Programmers might need to ‘read’ code in programming languages, but it’s not the language-processing part of the brain where blood flow increases during the activity.
Instead, a group of MIT neuroscientists, found that when reading code, blood flow increased in the multiple demand (MD) network part of the brain, which is typically tapped for maths, logic, and problem-solving tasks like crossword puzzles.
But the group’s findings are ambiguous since the areas of the MD network that were activated by reading code weren’t the parts called on for maths, leaving an open question as to whether programming should be taught as a maths-based skill or a language-based skill.
SEE: Hiring Kit: Python developer (TechRepublic Premium)
The study involved subjects reading a snippet of the text-based programming language, Python (experiment 1); and a combination of blocks in the the graphical programming language, ScratchJr (experiment 2). Below these snippets of code were the expression of each of the code snippets in a normal sentence.
The researchers then used a functional magnetic resonance imaging (fMRI) system to see which regions of the brain were activated during code comprehension: the MD system or the language system.

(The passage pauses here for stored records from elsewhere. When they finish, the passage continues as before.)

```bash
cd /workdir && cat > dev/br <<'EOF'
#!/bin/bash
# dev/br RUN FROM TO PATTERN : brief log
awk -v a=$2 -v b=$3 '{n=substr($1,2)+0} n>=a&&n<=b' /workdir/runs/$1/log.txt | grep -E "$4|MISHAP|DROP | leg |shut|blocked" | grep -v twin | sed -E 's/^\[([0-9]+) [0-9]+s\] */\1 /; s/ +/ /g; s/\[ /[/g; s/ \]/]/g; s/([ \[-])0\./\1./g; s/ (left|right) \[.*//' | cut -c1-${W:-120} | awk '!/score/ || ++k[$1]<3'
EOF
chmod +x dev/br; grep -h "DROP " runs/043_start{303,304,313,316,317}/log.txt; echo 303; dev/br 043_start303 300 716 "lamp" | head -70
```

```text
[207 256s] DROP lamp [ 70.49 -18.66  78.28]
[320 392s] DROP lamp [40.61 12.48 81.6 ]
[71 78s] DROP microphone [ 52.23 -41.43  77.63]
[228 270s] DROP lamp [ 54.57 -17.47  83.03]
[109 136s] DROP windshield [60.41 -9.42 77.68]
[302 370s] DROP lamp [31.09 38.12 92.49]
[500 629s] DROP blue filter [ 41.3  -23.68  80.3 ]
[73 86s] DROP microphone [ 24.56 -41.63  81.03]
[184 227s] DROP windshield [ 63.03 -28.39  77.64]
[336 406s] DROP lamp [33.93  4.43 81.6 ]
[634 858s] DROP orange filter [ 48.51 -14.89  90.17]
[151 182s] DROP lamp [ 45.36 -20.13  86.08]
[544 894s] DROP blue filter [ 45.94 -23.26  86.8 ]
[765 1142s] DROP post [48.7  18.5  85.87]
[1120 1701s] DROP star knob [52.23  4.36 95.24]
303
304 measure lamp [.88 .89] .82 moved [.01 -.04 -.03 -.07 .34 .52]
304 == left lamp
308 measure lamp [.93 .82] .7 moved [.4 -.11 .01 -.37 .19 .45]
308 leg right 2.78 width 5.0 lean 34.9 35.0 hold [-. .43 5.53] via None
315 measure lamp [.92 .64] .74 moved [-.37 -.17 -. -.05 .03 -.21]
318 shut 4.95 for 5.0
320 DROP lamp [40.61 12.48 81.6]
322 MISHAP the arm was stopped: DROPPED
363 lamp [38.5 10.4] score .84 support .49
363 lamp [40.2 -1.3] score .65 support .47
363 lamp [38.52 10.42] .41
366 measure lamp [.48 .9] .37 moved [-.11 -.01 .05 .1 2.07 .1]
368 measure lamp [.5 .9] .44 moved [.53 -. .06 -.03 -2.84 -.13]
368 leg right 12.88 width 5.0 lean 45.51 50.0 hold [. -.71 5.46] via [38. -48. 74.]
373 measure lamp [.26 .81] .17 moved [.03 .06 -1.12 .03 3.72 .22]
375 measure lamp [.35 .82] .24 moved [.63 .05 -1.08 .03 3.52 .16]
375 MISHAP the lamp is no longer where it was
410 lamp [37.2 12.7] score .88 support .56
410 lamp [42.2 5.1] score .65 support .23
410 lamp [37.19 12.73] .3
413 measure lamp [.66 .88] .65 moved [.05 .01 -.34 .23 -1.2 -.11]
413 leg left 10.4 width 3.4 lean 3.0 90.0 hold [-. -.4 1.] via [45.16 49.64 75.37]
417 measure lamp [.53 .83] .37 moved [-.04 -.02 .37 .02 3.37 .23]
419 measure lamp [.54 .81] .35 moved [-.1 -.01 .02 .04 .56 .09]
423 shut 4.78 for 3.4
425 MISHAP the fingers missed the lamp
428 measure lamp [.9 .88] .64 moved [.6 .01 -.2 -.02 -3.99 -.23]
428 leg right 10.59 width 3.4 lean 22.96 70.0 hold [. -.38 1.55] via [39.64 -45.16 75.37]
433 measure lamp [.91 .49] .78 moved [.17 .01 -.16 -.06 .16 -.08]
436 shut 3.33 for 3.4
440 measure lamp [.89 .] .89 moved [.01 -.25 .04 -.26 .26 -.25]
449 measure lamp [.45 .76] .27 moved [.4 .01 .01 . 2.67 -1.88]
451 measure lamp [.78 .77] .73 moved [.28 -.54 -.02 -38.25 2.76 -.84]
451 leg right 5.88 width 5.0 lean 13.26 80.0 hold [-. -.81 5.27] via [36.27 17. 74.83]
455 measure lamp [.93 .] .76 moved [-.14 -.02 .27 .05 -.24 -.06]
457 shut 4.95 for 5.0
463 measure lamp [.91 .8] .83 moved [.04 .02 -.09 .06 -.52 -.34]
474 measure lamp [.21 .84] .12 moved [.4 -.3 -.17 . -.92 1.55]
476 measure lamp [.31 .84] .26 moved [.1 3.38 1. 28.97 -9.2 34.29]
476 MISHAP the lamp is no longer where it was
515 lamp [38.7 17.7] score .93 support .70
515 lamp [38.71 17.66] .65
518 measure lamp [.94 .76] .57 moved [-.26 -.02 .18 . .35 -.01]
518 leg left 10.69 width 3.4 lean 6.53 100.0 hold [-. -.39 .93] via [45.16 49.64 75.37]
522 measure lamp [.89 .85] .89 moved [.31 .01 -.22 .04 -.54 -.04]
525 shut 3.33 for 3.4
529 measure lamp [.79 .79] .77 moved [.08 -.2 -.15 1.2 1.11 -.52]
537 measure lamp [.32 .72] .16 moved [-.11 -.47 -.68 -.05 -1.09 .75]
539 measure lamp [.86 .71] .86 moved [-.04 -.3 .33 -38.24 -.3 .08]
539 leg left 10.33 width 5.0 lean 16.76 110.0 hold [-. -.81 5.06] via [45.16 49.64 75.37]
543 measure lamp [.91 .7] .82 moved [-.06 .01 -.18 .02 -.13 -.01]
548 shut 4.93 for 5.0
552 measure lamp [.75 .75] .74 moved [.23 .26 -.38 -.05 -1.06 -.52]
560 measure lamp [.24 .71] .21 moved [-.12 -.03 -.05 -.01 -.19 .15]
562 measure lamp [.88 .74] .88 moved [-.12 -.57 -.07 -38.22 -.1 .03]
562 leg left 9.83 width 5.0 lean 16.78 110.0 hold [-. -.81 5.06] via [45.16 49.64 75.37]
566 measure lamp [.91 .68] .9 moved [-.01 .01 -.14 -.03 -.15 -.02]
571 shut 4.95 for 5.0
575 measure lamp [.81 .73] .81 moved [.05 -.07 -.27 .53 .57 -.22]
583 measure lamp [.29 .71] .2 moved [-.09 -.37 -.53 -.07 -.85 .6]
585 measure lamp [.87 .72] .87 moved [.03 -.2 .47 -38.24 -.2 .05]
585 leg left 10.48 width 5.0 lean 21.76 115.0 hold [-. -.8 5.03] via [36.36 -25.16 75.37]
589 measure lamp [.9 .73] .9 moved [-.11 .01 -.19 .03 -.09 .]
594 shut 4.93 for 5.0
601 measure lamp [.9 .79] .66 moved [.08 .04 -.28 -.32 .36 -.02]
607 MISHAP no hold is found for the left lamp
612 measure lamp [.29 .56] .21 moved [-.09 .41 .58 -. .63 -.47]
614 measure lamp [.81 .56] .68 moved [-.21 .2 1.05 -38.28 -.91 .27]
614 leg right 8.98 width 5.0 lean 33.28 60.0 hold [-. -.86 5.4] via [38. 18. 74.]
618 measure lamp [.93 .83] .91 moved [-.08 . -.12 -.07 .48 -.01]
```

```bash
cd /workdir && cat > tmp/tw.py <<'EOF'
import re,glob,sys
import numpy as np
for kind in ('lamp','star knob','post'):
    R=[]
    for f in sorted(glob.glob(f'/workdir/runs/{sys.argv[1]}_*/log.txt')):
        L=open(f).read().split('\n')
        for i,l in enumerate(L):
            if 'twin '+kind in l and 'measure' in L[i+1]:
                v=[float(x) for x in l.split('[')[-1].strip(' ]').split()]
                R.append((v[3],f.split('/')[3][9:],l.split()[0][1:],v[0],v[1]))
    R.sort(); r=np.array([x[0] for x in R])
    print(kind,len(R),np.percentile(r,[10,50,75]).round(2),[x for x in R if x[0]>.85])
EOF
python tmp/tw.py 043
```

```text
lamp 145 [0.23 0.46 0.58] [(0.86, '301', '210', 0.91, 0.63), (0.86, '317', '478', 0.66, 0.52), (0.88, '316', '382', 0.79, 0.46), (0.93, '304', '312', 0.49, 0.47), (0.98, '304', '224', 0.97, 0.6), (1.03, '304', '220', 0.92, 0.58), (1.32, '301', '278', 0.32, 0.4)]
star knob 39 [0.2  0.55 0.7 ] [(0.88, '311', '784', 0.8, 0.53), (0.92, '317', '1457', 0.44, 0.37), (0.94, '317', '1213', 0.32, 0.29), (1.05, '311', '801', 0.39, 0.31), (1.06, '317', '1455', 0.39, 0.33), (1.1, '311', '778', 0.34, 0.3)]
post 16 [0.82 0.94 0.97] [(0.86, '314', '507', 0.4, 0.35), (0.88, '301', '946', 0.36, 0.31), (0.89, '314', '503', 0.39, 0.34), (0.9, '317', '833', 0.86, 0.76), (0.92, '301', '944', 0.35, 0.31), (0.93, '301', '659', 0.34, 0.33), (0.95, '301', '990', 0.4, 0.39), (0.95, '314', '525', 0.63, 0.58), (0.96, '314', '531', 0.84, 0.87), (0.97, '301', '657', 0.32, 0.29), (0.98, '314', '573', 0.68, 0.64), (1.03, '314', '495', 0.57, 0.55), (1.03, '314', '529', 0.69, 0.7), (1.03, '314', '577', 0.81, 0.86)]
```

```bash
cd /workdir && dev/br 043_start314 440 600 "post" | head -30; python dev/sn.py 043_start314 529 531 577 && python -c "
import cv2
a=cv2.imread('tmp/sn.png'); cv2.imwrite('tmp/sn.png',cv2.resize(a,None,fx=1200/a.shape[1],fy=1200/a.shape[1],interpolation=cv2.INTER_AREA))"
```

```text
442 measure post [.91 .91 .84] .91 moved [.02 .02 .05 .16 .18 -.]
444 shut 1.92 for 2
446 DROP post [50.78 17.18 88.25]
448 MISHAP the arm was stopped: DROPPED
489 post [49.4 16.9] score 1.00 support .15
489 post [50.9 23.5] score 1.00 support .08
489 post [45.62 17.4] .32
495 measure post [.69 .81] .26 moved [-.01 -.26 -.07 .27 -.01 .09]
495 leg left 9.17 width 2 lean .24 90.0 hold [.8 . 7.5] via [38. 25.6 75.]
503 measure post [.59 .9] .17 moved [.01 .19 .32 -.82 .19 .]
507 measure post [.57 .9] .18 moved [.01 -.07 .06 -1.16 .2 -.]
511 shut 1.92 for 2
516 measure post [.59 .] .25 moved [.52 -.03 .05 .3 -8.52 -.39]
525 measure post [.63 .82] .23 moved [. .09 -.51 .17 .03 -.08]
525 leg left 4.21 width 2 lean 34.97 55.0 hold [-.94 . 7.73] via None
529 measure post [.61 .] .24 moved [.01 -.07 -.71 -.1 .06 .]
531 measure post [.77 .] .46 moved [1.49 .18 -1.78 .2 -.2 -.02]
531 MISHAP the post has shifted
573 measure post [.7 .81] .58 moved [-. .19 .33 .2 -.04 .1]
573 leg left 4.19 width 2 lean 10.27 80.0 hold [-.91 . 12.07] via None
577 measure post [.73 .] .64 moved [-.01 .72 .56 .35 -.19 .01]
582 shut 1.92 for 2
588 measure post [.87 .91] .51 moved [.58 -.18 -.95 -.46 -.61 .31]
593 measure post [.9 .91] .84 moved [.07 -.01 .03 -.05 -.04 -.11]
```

“We found that the MD system exhibited strong bilateral responses to code in both experiments, whereas the language system responded strongly to sentence problems, but weakly or not at all to code problems,” the MIT neuroscientists wrote in a paper published this week in the science journal eLife.
“Thus, the MD system supports the use of novel cognitive tools even when the input is structurally similar to natural language.”
The researchers picked two separate groups of just over 20 participants each. All of them knew Python or ScratchJr.
All participants were recruited from MIT, Tufts University, and the area around the universities, which are both in Massachusetts.
SEE: Programming languages: Microsoft TypeScript leaps ahead of C#, PHP and C++ on GitHub
The researchers note that reading code activates the MD network but seems to use different parts of it than maths or logic problems activate. They suggest this means that understanding code doesn’t precisely replicate the demands of maths, either.
“Understanding computer code seems to be its own thing. It’s not the same as language, and it’s not the same as math and logic,” says Anna Ivanova, an MIT graduate student and the lead author of the study.
The researchers did not find any regions of the brain that are exclusively devoted to programming. However, they note that specialized brain activity might develop in the brains of experienced coders.